I agree with the insights in the report. Everyone has a role to play in improving care. But surely the omission in the list is the regulator itself.
A bit of self-reflection and inquiry would reveal that, for most providers (not all – some are very brave), the biggest single impact on their day-to-day work and headspace is the regulator. Chasing the paper, fearing the knock on the door. Maybe some do need to feel fear, but the vast majority desperately want to do a good job. A major reason that innovation is in silos is the perception of people on the ground that they can’t do anything without permission, that if they innovate and something goes wrong, they will be pilloried. This is no doubt not the intention, but it is the perception.

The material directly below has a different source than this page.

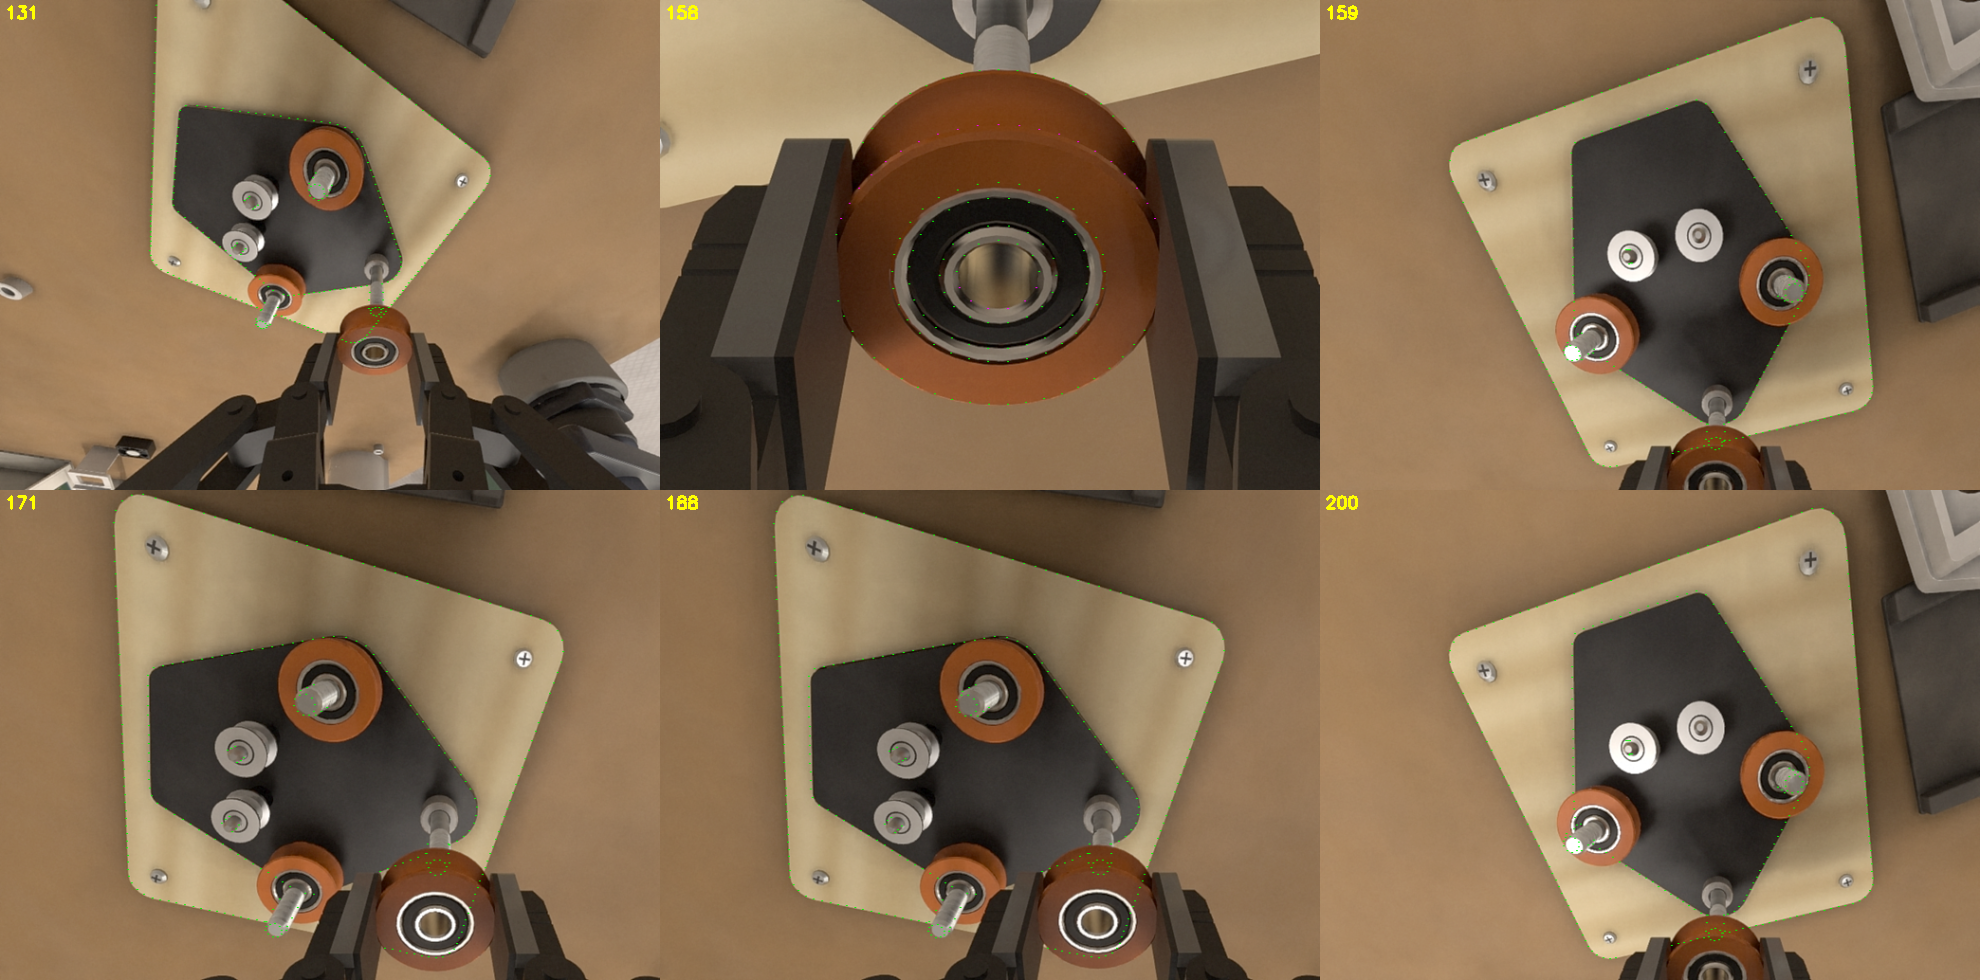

For people to innovate, explore, react and question, there must be a supportive and engaged system; ready to take on and share risk. A whole system with skin in the game. I hear the ‘Independence’ cry. But in a truly integrated system, no one can be independent.
There are a couple of things that I think CQC could do which would be enormously helpful, one of which might be having at least one person on the Board with experience of working in social care, but also:
Conduct a fundamental review of the inspection methodology – A number of reports, including from government, have concluded that care is sclerotic with paper and bureaucracy, stealing time from human relationships and dominating the culture. There doesn’t appear to be any actual evidence or evaluations that justifies this festival of pulp. No fundamental review questioning what it is we are trying to measure, assure and the SMART way to do that. There may well be a correlation between good care and paperwork compliance but that doesn’t prove a causation. We must have evidence and causative justification. We have got to re-inject the human reality back into the culture.
Become inquisitive – Search out innovation, work with it and share it. Take a share of the risk of innovation and help develop and assure new approaches. For example, HMRC accredits software for making tax digital. Why not in care?
It really is time to come off the touchline and onto the pitch. We need you on the team.